= Diombos River =

River in Senegal

The Diombos is a river in the West African country of Senegal. It is a left-bank, southern distributary of the Saloum River, which flows into the Atlantic Ocean.

==Geography==

The Diombos branches off from the main river between the towns of Kaolack and Foundiougne, near the villages of Gagué Bokar and Guagué Modi, and flows south. Approximately 56 kilometers further southwest, it empties into the open sea south of Île de Guior and Sangomar Island at the Banc Rouge shoal.

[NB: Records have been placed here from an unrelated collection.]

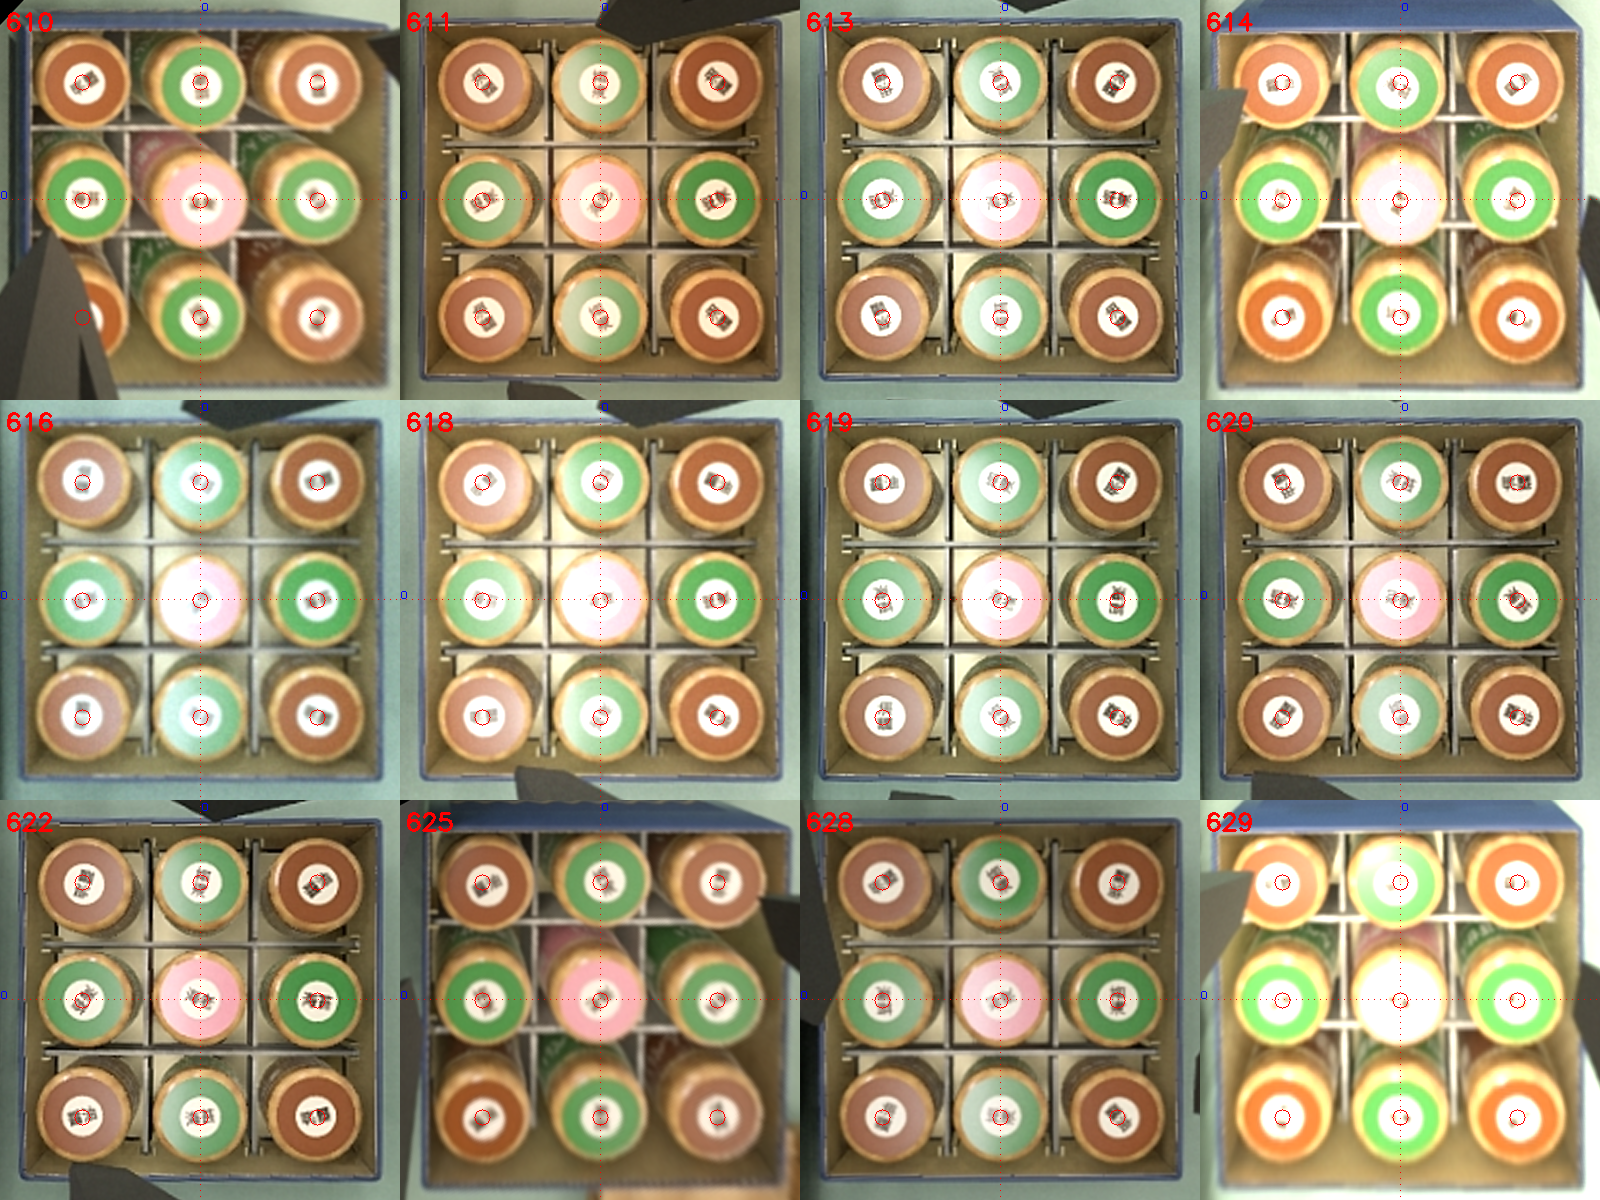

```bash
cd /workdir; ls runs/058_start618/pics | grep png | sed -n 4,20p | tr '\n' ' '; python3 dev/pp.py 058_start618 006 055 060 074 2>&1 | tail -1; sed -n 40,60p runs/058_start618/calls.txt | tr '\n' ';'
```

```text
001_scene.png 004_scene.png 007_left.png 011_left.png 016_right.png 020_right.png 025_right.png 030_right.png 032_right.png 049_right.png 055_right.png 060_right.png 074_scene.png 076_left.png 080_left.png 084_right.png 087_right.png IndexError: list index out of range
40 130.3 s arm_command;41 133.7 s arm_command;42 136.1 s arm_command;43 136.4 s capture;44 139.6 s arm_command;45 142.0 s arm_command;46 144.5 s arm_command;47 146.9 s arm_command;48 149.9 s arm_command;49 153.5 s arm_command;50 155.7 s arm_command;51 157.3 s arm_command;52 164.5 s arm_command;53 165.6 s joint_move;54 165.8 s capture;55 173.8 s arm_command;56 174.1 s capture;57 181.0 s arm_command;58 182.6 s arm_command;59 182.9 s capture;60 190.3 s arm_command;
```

Considering its initially meandering course, its total length is about 78 kilometers. As the Diombos River branches off from the main channel with a width of approximately 110 meters, it narrows to about 60 meters before the dam-bridge combination for the N9 national highway (the actual passage under the road is only 10 meters wide). Further downstream, under the influence of the tidal currents, it forms a funnel-shaped estuary and is 600 to 2000 meters wide for long stretches; the estuary bay on the coast widens to 8,000 meters.

Between Saloum and Diombos, a number of mangrove-fringed islands can be found, namely the Îles du Gandoul archipelago and the large main island, known by various names such as Île du Loog, Île de Foundiougne, or Île de Soum, which is the prefecture of the
department of Foundiougne.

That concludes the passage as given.